I assume you mean manufacturer-recommended servings printed on the label. I meant drinking one can.


Very few adults, especially if we’re talking 40+, are healthy. By that age almost everyone has high blood pressure or asthma or a bad knee, or whatever.


I don't think "people aged 40+" were four loco's target market.

Isn't this stuff mostly for 20-somethings on their way to a nightclub, who want to get drunk and stay up until 4am?


Were they, perhaps, the target market when they were 20 years younger?


I think I live in a different part of the world than you do.


I know a lot of healthy adults in their 30s and 40s.


And 50’s and 60’s even.


I donno, it must something awful if Oregon bans you (Oregon decriminalized “heroin, methamphetamine, PCP, LSD and oxycodone” [0]):

On November 20, 2010, Oregon Liquor Control Commission's five citizen commissioners held an emergency meeting resulting in a 4-1 vote on the ban. [1]

0. https://en.wikipedia.org/wiki/2020_Oregon_Ballot_Measure_110

1. https://en.wikipedia.org/wiki/Four_Loko


Those were different points in history.


Heck, just sell the energy drink by itself and subtly market it as a mixer - probably cheaper to make with higher profit margins.

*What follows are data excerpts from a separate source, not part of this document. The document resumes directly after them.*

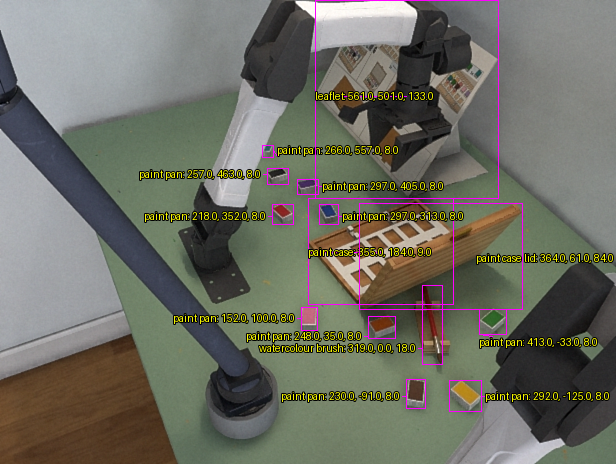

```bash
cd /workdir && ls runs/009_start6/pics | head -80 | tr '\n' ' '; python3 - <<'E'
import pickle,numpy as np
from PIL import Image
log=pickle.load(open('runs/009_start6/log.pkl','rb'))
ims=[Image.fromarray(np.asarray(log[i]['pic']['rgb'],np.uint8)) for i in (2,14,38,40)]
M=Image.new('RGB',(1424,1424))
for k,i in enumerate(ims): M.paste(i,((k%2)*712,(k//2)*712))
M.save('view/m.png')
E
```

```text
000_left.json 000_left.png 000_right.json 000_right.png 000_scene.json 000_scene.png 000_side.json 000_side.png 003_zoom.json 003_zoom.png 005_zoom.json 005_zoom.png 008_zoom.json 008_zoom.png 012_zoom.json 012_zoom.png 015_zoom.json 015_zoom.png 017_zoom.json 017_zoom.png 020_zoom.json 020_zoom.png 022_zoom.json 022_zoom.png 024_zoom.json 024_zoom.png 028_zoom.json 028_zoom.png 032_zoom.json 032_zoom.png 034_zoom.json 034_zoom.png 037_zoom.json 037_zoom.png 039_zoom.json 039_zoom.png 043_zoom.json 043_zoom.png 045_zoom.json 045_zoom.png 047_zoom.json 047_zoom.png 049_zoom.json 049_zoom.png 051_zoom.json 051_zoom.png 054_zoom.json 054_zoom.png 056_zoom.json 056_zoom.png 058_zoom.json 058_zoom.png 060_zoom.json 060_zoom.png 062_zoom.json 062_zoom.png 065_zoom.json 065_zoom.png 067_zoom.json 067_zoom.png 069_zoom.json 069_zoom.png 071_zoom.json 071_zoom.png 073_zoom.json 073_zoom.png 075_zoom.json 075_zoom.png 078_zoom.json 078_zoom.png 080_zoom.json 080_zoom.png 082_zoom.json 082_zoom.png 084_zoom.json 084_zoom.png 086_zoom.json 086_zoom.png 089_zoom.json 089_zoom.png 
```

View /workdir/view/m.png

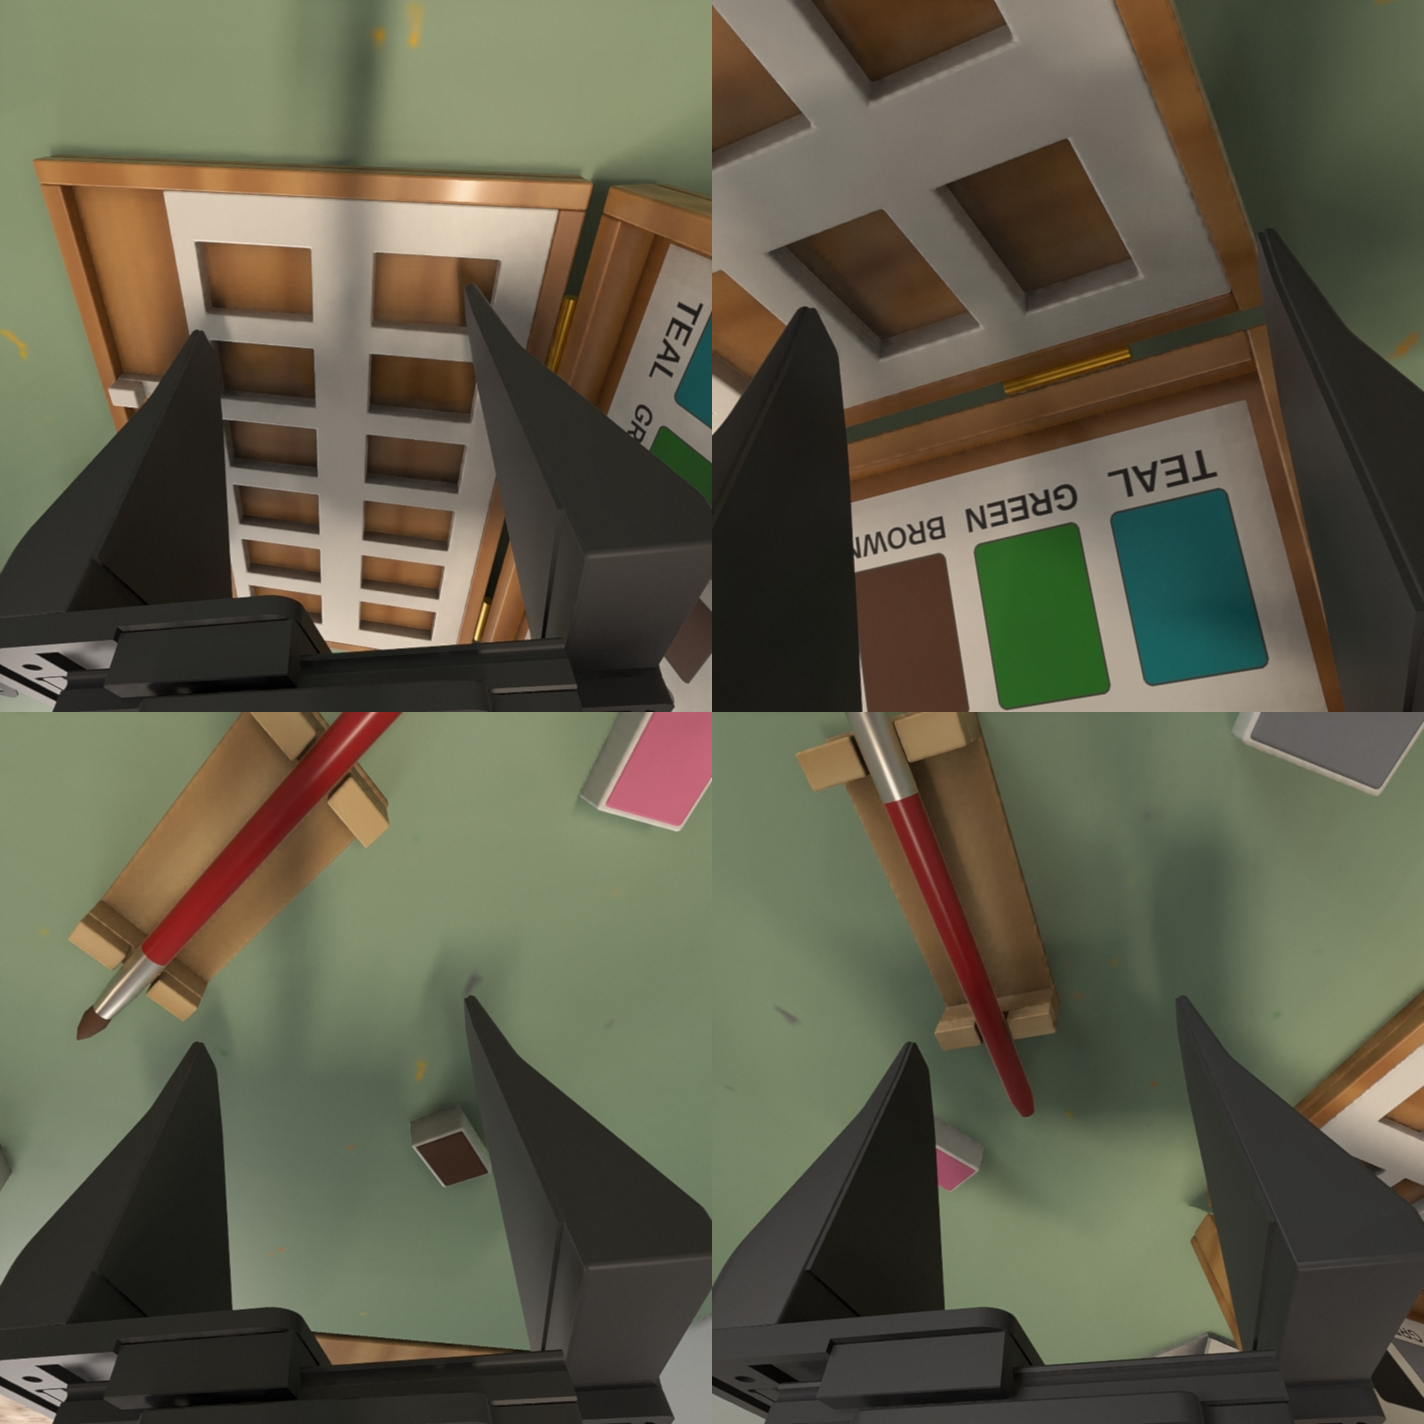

There is a reason "Red Bull and vodka" is popular, and that the founders of Red Bull were mega billionaires.


Sure, but then you're competing against red bull and every other energy drink on the planet, of which there are loads. People invent this stuff obviously because it's a relatively empty nieche.


They’re still around, just not as caffeinated. Still fun to drive around with one between your legs. Just alternate sips with a Monster.


"Not just stupid, but aggressively stupid" - referring to adding caffeine to malt liquor.

*It was from a comedy bit and I don't recall it.